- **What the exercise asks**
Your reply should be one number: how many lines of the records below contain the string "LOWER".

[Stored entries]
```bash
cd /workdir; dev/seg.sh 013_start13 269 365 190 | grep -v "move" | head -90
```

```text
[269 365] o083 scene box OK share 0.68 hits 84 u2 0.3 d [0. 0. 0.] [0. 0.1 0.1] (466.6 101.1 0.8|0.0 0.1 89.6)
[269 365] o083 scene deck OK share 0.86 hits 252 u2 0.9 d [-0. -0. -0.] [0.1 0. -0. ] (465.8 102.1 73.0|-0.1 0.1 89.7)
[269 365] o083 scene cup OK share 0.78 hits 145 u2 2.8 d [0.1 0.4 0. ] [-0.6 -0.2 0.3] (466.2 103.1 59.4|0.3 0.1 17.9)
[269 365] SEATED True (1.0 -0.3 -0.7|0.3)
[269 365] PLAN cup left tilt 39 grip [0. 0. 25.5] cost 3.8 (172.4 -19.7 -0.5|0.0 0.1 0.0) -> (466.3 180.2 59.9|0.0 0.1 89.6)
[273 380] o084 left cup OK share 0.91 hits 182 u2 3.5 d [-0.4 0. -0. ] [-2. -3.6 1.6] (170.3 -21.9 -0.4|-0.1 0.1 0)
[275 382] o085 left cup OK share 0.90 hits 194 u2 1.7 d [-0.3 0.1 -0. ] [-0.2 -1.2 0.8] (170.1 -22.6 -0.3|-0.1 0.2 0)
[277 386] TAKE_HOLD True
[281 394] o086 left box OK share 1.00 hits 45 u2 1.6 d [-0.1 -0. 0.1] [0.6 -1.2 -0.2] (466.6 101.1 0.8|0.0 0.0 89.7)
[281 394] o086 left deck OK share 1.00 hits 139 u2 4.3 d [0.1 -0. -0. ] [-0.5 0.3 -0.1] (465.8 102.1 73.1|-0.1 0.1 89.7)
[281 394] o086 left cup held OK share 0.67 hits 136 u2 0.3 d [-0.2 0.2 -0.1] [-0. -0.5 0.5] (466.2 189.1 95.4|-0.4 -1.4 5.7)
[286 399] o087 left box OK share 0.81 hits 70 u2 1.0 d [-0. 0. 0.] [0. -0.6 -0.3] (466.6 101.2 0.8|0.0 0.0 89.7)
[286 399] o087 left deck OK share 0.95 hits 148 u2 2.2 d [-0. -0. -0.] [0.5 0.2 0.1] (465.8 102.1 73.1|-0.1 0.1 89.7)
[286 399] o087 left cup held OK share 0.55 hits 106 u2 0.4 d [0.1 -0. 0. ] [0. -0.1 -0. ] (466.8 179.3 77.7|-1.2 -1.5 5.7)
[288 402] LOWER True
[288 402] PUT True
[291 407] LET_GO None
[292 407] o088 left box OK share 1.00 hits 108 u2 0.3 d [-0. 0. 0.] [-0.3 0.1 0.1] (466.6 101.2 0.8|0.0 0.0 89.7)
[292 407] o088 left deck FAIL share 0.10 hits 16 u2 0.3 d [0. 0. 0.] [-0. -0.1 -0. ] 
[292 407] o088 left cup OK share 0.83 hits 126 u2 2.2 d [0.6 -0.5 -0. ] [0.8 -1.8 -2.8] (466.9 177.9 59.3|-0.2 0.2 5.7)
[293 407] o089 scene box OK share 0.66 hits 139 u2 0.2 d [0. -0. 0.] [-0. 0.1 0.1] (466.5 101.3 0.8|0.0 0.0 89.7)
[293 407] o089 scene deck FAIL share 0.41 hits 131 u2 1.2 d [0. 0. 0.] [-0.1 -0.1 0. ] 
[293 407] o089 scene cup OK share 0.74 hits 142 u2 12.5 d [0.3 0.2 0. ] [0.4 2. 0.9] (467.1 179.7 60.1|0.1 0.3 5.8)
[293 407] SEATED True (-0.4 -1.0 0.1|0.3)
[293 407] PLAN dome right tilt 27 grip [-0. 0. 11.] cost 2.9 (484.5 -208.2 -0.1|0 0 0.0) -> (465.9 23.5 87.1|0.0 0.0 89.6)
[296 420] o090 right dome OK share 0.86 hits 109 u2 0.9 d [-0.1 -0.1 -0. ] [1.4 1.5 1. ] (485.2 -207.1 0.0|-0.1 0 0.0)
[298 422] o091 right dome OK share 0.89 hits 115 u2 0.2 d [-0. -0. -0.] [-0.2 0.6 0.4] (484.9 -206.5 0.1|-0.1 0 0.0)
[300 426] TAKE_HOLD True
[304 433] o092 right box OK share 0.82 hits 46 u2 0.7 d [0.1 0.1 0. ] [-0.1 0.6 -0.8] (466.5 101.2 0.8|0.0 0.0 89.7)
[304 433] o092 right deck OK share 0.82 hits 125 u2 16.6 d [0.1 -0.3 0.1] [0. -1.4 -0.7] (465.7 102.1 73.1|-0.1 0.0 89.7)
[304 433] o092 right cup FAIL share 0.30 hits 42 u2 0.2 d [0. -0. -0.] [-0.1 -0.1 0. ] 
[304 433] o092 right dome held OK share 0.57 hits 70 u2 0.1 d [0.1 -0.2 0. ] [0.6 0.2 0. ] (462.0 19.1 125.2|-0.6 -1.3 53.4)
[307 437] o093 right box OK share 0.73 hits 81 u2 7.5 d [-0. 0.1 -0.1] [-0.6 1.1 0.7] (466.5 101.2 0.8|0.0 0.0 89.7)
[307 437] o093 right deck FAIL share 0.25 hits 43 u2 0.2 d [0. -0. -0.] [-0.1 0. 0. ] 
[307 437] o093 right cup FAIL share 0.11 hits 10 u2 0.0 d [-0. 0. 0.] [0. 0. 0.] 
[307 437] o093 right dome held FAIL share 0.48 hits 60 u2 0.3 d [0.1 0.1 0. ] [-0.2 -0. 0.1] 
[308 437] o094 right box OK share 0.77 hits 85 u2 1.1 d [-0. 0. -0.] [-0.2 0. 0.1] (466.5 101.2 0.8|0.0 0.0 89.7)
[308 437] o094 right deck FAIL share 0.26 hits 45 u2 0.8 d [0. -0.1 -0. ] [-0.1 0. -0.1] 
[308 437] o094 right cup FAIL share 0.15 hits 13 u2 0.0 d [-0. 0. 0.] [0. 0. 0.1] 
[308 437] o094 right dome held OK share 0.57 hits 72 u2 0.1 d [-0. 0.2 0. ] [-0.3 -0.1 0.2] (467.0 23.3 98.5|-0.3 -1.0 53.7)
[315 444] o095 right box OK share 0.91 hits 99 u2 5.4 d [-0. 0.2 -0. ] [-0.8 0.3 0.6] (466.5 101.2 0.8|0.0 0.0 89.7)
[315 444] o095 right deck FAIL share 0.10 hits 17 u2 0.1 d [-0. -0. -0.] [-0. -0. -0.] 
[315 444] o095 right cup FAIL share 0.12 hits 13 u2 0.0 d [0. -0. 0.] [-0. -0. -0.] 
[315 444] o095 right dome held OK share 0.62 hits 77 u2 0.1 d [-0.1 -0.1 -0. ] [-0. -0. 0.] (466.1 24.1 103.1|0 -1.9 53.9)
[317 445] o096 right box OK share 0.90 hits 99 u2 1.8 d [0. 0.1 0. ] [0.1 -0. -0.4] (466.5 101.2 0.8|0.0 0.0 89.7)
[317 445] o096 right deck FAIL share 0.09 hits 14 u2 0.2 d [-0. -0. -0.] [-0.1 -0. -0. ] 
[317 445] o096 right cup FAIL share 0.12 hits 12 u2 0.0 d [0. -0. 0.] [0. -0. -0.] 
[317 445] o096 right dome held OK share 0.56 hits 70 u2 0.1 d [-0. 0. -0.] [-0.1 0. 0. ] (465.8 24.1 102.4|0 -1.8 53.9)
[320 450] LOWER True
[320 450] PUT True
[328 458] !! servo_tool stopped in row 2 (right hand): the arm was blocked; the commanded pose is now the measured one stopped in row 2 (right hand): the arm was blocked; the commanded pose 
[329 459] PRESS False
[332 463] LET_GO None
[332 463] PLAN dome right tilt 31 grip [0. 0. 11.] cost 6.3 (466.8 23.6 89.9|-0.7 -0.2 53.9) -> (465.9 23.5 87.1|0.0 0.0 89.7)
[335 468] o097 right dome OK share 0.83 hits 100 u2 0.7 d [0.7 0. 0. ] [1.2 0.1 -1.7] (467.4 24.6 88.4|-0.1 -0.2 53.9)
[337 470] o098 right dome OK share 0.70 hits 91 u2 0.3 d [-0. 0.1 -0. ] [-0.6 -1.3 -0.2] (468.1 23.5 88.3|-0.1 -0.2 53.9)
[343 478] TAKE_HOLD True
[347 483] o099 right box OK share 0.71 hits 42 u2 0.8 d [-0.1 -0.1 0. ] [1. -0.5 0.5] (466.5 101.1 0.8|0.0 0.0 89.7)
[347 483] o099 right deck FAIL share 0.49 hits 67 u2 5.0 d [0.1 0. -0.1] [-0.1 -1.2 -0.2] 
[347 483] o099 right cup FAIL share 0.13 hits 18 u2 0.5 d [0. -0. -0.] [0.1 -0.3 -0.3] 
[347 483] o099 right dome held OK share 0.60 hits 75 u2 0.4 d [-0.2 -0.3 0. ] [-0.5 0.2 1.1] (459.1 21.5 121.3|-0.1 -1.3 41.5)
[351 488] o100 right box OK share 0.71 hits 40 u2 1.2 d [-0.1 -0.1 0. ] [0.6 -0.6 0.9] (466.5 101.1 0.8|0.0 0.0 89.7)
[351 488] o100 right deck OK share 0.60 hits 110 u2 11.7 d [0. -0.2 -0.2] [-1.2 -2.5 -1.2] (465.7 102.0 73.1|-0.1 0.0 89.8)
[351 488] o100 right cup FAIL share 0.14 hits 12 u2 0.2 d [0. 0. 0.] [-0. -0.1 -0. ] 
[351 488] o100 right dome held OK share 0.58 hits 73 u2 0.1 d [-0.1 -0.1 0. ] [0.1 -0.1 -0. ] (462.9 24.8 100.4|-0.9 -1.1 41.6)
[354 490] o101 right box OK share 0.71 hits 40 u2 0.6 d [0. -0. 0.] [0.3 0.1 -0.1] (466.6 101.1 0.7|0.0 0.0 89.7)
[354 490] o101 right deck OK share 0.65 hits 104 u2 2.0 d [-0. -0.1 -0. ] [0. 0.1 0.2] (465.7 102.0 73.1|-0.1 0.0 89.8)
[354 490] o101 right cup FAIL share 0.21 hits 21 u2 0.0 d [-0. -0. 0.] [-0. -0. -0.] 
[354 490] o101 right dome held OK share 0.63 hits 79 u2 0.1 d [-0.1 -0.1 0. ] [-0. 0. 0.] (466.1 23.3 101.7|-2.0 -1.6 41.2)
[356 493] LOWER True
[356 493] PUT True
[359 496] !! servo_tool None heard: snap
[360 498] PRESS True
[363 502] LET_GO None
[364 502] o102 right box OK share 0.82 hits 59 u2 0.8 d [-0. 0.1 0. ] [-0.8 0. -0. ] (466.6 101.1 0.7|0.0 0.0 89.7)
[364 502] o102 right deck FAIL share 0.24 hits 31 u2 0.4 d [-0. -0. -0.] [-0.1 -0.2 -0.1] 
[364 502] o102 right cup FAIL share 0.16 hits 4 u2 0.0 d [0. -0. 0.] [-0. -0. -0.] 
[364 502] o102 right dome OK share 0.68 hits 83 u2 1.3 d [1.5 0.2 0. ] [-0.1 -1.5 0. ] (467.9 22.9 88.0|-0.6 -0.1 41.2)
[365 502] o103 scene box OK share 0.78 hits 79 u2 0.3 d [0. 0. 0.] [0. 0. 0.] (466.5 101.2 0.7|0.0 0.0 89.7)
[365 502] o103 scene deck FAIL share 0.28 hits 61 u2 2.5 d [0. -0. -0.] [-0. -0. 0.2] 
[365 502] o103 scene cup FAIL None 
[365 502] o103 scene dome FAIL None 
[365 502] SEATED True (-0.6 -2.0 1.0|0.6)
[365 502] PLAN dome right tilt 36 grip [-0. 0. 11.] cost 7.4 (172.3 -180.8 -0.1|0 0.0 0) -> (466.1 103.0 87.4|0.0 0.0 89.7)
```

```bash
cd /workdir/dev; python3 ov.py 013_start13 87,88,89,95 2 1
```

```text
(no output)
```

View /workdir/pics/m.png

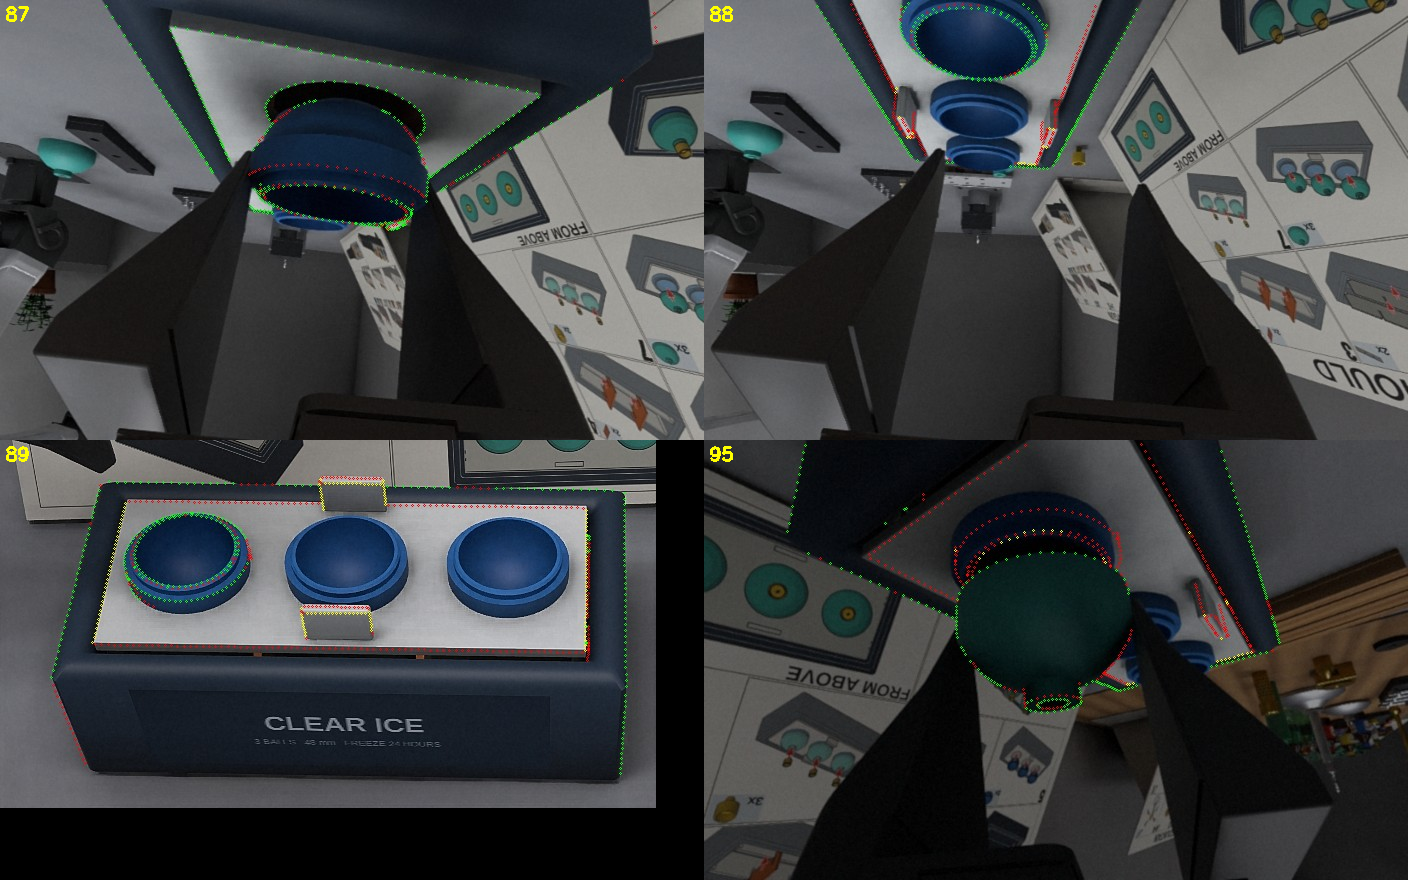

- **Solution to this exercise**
3